= Paradise Wood =

Paradise Wood is a research woodland established by the Earth Trust (formerly Northmoor Trust) between the villages of Little Wittenham and Long Wittenham in Oxfordshire England. It has evolved to become the largest collection of hardwood forestry trials in Britain.

Planning for the wood started in 1992 and tree planting began in 1993. The Research Woodland was originally conceived and developed by Gabriel Hemery and was established as a centre for research into the improvement of the quality and productivity hardwood trees. The ultimate aim is to create a woodland of 55 hectares in area. It contains a large number of trials supervised by the Future Trees Trust.

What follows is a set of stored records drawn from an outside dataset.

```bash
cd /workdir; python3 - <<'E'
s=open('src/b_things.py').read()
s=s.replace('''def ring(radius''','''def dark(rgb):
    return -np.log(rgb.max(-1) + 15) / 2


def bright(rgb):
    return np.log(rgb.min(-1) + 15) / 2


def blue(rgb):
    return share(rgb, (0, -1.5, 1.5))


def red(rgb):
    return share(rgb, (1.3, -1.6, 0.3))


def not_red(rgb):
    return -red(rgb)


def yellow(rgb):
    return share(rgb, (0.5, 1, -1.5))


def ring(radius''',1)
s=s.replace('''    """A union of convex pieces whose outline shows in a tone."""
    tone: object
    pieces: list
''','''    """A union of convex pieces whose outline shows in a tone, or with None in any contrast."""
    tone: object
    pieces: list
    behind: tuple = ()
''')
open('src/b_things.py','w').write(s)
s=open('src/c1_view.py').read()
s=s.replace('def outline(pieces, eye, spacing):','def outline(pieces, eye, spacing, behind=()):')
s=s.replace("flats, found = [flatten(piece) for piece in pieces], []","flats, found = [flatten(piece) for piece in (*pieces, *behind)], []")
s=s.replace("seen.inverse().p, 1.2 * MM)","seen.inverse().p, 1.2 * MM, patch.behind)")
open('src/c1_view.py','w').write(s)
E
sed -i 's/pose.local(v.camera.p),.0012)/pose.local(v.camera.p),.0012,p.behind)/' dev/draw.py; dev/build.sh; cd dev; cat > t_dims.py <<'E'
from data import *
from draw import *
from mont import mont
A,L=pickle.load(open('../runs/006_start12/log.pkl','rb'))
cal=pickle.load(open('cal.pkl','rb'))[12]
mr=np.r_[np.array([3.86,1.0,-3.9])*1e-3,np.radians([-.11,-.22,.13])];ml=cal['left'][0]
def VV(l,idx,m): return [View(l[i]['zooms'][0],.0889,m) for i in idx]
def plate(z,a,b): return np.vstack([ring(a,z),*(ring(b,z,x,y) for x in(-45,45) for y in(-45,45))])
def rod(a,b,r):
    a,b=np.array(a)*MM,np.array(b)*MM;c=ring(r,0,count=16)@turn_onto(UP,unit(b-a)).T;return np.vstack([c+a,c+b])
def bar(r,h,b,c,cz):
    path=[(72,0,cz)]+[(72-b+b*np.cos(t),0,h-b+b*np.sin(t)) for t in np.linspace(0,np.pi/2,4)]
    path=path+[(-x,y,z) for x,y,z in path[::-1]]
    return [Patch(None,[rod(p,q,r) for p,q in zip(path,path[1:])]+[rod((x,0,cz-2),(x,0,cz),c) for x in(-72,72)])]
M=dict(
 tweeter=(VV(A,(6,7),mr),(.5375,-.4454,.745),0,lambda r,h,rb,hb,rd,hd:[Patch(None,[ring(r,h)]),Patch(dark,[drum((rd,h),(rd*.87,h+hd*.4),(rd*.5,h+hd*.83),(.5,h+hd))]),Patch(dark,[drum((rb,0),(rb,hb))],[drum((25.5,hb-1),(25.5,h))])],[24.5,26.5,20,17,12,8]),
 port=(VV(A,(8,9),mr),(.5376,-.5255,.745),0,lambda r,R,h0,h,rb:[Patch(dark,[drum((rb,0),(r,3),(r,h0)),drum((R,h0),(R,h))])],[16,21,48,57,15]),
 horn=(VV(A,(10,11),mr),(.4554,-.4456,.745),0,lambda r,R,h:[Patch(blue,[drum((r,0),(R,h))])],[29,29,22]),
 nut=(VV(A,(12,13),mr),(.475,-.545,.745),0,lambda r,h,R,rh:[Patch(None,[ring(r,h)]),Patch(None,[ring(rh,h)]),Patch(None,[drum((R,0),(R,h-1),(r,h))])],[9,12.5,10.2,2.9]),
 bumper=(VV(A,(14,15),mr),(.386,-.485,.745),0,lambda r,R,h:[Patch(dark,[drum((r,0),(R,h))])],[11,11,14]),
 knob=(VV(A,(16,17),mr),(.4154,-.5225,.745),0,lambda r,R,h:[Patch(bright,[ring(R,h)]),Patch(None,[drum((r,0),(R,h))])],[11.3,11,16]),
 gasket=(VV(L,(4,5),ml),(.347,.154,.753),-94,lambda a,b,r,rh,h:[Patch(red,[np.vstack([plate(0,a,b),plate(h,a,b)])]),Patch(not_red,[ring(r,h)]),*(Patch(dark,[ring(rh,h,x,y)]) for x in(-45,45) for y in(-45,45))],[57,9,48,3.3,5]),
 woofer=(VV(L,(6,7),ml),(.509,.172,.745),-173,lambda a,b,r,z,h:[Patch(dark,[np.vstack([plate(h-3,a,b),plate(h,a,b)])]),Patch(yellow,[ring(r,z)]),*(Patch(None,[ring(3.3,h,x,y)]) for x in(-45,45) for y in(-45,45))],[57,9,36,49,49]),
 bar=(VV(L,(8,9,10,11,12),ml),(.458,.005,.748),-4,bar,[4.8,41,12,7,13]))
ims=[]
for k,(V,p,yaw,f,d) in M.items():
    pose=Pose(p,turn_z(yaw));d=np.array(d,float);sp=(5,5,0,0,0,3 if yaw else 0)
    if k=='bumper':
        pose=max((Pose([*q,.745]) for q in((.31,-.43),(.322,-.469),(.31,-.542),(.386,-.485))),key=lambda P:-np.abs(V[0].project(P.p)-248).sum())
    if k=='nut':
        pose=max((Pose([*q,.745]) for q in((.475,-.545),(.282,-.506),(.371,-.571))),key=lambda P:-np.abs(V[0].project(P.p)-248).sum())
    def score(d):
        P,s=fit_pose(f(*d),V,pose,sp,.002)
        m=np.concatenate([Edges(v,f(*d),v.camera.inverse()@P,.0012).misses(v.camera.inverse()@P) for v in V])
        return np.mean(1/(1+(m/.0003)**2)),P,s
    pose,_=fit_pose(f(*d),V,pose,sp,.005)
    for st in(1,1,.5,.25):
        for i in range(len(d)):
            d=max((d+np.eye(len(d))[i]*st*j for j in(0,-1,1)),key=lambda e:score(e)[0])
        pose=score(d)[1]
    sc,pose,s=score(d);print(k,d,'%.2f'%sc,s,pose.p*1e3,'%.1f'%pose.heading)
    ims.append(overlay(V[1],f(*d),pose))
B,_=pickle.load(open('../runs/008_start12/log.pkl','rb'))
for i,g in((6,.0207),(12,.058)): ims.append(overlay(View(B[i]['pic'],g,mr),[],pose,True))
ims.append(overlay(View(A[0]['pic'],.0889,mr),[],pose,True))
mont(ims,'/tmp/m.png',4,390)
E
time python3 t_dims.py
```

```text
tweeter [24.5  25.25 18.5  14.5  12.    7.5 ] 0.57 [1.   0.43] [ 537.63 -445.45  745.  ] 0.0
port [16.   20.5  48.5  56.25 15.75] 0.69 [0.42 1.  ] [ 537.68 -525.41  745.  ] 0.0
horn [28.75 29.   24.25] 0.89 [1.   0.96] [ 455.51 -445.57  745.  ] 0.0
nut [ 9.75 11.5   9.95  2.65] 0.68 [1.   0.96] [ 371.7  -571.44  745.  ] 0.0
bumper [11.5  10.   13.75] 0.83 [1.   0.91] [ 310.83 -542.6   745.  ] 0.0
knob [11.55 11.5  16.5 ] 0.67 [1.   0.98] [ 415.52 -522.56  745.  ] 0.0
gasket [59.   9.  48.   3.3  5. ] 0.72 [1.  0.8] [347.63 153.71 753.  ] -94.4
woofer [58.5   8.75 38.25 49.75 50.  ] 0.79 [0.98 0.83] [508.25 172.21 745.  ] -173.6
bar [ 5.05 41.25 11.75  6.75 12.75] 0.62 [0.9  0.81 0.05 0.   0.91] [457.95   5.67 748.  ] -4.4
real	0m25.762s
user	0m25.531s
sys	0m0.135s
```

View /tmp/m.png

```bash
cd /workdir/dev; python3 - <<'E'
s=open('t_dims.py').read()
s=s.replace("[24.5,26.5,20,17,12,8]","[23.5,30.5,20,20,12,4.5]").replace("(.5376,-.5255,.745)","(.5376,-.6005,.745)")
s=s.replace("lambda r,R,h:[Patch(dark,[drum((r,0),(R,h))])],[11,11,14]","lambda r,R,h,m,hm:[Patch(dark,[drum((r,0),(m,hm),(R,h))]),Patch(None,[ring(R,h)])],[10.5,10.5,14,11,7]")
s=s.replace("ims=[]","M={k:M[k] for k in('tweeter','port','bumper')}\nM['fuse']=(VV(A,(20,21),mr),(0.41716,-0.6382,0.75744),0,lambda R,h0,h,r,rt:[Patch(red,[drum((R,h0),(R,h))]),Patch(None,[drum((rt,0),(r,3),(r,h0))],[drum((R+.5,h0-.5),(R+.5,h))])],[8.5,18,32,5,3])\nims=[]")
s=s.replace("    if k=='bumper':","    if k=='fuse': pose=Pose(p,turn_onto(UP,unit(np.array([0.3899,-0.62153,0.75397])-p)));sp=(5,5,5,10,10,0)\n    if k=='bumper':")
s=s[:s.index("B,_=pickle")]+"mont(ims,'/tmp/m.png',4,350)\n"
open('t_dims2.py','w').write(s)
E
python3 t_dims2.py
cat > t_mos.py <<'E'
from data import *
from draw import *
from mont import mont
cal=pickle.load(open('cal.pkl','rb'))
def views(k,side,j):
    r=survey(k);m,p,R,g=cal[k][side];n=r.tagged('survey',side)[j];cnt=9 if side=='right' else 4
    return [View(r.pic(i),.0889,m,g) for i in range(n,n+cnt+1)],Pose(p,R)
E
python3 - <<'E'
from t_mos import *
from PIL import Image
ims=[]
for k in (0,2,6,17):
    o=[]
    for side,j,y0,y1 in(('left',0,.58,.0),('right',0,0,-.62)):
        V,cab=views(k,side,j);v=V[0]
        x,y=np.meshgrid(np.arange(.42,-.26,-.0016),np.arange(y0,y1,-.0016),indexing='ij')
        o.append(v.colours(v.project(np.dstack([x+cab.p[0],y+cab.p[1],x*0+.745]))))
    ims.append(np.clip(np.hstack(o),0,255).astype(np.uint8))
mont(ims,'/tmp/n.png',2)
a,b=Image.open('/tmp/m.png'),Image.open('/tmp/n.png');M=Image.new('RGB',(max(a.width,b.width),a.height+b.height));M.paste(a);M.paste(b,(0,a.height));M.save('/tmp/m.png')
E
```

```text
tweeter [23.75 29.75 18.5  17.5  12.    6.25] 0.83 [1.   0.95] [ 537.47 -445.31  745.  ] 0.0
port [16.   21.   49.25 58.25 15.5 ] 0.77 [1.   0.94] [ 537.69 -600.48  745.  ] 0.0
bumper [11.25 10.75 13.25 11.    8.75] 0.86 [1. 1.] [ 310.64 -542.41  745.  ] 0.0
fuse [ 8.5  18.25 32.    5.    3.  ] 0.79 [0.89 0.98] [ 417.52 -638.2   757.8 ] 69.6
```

On the northern edge of Paradise Wood a small community woodland was planted in 2005 to commemorate the 200th anniversary of the Battle of Trafalgar. It was named after as part of a project with the Woodland Trust. It provides free public access and contains some oak trials.

==Research trials==
Ash
- Breeding Seedling Orchard of ash established in 1993 with BIHIP.
- This research trial has become increasingly important over the last few years since ash dieback arrived in Britain in 2012. The disease was first recorded in the woodland in 2015.
- This trial is part of the Living Ash Project.

Beech
- Provenance trial of beech established in 2005 on behalf of Forest Research and an EU research network.

Cherry
- A clonal trial of wild cherry established in 2005 on behalf of East Malling Research (then Horticulture Research International) as part of a research programme to develop the WildStar TM clones.

Oak
- A provenance trial of oak collected across the UK and Ireland.

Walnut
- A provenance trial of walnut collected from Kyrgyzstan and 12 other countries across Asia and Europe.
- A silviculture trial of walnut testing walnut in mixture with various species including nitrogen fixing trees and shrubs.
- A trial of hybrid walnut.

Agroforestry or 'silvo-poultry'
- The Poultry In Natural Environments (PINE) experiment ran for a number years in the 2000s, where free-range broilers were reared under newly planted trees. The system was reportedly very robust economically.

==Volunteering==
In 2012, Earthwatch Institute, a global non-profit that teams volunteers with scientists to conduct important environmental research, launched a program called "Paradise Wood - Experimental Plantation in England." This unique project, run jointly by Earthwatch and the Earth Trust, allows volunteers to join studies to help forest managers grow trees successfully in light of predicted climate change.